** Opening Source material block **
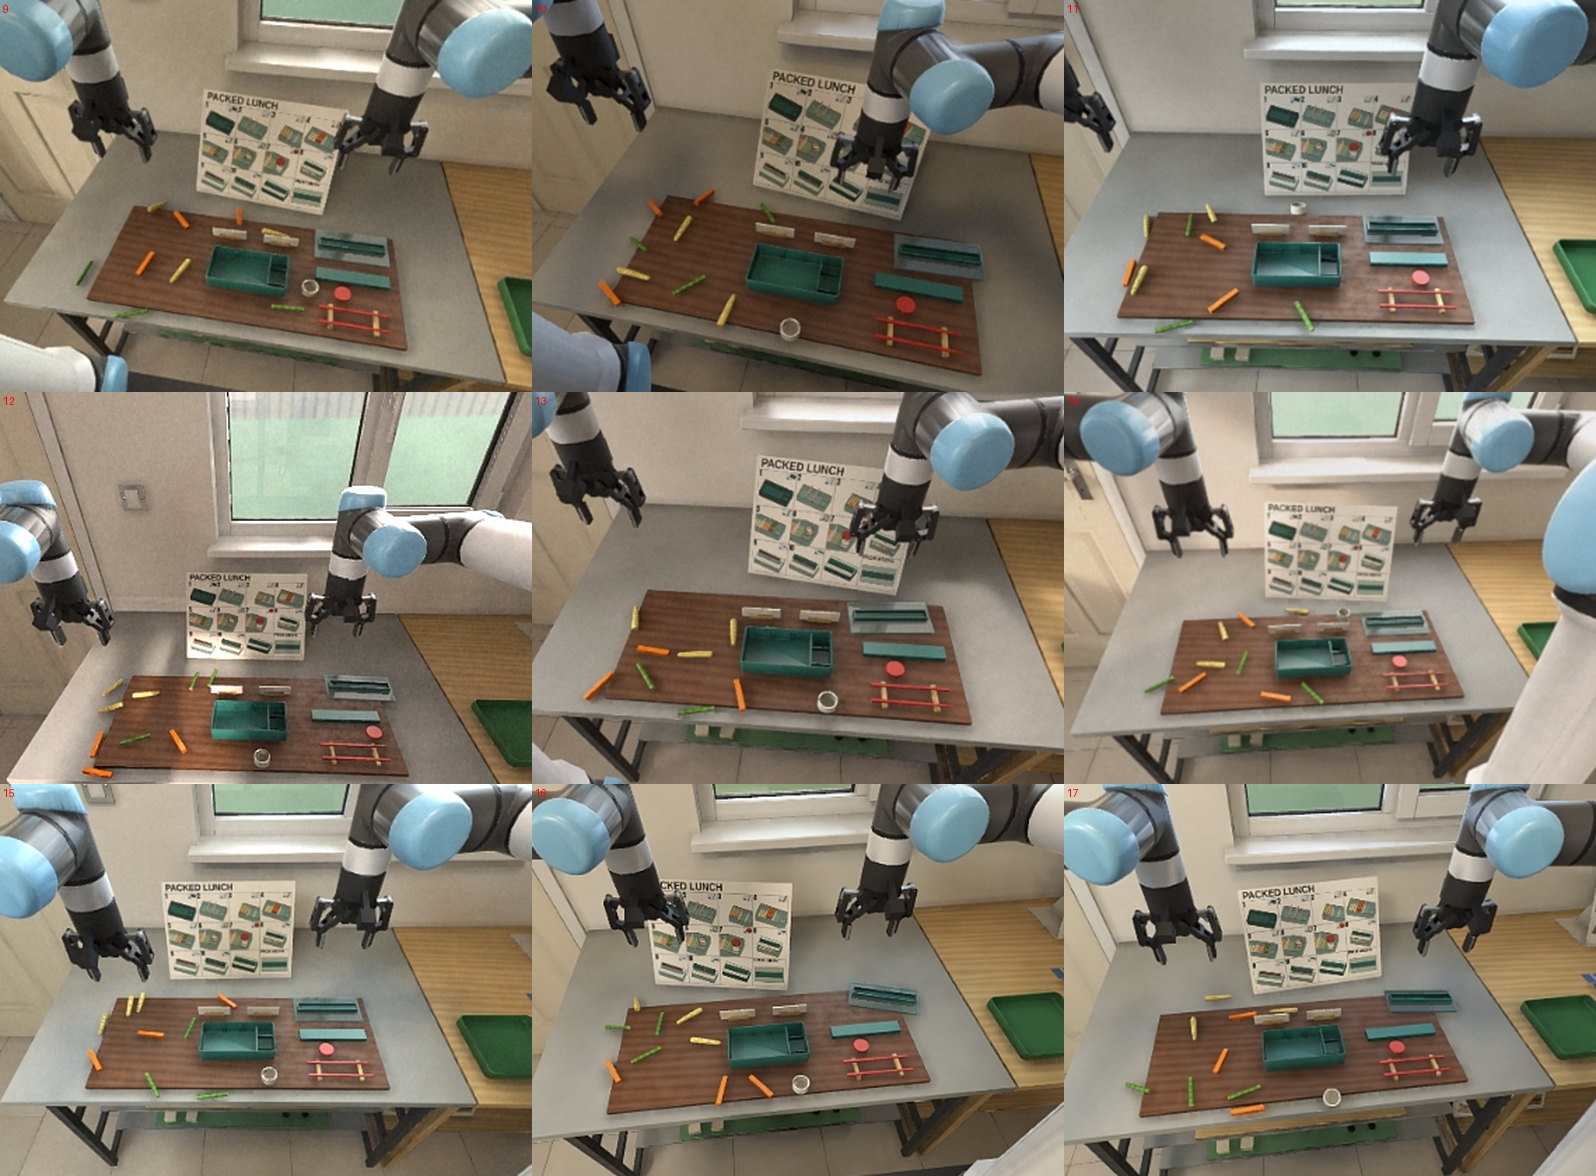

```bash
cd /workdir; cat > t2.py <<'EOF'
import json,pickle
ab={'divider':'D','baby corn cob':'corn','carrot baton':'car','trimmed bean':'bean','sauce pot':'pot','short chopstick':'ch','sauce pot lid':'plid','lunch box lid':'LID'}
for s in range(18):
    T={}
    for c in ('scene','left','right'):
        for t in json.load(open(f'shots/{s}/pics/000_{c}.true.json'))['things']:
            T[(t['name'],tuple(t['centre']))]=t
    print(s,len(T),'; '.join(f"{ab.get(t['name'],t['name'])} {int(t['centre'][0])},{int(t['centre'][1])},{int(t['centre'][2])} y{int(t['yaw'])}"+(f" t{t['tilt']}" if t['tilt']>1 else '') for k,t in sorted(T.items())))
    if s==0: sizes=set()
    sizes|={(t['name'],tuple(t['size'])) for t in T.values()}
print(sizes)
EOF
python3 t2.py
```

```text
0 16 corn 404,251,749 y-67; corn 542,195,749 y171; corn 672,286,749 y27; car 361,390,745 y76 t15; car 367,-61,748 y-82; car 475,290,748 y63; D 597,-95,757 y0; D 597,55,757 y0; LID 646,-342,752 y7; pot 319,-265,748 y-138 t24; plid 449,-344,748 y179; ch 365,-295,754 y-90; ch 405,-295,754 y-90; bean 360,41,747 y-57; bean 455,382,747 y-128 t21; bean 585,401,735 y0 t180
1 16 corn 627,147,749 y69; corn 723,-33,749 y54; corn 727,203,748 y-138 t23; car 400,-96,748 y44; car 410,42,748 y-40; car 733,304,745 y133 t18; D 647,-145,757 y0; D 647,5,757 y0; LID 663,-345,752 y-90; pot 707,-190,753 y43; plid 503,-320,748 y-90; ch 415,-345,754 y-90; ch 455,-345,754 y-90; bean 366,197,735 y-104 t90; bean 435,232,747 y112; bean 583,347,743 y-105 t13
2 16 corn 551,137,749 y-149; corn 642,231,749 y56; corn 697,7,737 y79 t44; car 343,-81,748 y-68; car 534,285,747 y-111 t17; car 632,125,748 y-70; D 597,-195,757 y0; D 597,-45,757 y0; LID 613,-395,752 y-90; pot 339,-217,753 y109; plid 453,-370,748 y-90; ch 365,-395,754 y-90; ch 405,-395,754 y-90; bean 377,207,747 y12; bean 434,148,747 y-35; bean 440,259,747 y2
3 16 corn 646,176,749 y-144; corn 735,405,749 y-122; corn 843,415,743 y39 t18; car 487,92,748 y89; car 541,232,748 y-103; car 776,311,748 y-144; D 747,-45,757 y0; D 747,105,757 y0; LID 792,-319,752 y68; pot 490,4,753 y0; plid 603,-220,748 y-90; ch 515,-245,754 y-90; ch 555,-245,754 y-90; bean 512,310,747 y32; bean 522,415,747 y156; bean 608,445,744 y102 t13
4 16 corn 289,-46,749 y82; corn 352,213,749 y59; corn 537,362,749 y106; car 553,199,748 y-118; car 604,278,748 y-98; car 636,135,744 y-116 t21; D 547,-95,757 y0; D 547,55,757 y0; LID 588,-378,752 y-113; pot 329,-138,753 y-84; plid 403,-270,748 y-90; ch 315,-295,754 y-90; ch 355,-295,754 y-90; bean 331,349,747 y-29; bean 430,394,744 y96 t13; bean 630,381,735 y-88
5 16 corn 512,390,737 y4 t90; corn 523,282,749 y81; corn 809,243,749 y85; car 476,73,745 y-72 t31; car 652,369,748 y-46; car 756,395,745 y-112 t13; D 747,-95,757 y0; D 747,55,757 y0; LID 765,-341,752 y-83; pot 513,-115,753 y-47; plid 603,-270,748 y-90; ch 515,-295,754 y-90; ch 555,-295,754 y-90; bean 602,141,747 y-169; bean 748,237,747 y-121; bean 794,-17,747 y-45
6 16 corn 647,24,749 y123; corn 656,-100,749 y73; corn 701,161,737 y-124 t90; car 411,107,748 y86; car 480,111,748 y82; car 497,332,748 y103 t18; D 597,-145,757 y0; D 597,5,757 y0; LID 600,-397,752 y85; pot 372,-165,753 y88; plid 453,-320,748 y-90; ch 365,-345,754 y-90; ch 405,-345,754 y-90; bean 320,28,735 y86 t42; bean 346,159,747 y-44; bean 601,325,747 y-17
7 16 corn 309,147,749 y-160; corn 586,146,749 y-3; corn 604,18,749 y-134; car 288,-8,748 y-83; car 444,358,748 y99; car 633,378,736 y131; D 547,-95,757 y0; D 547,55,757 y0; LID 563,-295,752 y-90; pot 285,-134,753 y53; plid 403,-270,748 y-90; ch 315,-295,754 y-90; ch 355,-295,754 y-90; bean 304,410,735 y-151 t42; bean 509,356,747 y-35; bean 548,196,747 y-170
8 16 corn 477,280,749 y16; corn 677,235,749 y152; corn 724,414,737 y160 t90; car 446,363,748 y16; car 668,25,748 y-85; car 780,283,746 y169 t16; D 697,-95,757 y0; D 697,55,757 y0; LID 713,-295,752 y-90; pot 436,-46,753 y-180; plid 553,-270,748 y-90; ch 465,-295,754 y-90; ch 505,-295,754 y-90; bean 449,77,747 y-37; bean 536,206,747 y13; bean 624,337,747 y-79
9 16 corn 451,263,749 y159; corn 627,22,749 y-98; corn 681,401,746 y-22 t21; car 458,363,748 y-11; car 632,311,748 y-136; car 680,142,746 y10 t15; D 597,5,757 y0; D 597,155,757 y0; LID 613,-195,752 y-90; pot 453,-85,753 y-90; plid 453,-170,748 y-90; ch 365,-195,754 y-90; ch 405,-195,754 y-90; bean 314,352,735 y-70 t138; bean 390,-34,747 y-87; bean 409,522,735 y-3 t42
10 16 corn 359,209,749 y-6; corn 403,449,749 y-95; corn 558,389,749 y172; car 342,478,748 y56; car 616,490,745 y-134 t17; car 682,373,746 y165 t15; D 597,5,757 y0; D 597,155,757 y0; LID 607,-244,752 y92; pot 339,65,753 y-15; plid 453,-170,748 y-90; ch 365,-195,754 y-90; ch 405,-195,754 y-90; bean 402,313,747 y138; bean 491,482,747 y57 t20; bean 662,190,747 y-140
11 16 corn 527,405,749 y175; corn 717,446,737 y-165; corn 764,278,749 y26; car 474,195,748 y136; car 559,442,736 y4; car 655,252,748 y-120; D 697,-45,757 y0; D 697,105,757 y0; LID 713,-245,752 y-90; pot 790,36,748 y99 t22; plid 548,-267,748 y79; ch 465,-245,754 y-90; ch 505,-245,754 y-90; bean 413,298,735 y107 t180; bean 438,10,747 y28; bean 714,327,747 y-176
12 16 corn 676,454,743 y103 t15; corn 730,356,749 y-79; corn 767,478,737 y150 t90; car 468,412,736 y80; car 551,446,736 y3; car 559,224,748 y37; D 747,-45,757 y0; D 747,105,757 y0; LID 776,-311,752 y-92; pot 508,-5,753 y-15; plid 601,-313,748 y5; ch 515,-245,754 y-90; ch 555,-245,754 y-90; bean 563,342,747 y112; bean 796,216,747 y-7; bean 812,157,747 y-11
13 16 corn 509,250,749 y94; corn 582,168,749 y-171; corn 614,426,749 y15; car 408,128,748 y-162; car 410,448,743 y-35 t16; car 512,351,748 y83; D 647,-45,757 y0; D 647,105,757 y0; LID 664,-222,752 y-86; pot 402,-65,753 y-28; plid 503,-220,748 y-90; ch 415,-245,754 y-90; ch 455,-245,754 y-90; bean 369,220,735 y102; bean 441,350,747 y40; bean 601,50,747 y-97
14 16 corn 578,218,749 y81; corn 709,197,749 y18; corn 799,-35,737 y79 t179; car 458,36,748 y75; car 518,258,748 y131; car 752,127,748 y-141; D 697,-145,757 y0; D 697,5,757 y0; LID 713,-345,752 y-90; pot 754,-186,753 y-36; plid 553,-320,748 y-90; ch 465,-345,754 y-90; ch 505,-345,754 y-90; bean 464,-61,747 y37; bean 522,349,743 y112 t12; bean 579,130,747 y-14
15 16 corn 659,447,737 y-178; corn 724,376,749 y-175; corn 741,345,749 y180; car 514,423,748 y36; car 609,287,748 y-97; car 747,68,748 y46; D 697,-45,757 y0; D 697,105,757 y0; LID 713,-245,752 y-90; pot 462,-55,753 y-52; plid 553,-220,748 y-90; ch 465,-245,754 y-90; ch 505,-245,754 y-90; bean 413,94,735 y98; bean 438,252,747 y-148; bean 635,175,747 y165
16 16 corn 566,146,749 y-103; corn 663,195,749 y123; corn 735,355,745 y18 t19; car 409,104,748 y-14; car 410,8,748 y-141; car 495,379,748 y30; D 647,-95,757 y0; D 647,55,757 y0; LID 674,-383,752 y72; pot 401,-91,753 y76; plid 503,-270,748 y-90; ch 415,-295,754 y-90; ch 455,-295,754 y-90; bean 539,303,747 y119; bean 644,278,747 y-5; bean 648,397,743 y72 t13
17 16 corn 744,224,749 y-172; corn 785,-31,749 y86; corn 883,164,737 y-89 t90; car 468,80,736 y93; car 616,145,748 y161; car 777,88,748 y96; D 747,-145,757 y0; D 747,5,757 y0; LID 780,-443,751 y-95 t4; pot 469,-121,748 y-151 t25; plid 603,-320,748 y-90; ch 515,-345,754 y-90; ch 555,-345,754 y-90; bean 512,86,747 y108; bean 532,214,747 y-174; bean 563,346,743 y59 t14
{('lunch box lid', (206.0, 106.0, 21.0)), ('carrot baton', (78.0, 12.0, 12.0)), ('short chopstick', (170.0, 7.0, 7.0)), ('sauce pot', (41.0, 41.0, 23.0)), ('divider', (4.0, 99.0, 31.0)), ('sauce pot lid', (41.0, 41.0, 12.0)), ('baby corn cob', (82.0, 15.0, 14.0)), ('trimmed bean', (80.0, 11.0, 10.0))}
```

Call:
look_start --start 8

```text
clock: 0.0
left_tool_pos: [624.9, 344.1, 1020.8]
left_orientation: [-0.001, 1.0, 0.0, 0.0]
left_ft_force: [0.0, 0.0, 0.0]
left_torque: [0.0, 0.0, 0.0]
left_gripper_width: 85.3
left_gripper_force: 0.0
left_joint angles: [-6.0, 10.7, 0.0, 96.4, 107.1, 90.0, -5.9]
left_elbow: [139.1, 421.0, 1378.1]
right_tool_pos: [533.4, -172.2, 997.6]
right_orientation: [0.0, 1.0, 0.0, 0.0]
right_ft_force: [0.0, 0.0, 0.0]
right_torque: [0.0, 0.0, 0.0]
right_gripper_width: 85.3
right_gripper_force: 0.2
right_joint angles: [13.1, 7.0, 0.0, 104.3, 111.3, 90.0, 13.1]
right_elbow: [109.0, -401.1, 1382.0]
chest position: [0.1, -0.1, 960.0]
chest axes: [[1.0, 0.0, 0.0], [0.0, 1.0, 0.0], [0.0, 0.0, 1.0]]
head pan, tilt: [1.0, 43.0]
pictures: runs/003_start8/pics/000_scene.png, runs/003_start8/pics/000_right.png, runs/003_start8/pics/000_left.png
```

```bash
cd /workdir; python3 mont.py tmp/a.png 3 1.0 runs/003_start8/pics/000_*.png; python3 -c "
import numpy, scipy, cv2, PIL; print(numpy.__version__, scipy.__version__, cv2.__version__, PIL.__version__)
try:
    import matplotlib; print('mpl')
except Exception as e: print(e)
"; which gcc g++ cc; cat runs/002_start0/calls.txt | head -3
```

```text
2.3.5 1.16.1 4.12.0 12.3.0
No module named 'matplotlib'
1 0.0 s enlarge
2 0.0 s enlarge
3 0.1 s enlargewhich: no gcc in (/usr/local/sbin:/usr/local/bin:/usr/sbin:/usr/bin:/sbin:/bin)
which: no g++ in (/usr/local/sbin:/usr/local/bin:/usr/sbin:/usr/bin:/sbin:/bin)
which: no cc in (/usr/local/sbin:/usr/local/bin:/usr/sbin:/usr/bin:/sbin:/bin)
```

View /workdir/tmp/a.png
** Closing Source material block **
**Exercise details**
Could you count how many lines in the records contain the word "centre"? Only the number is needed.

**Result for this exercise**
2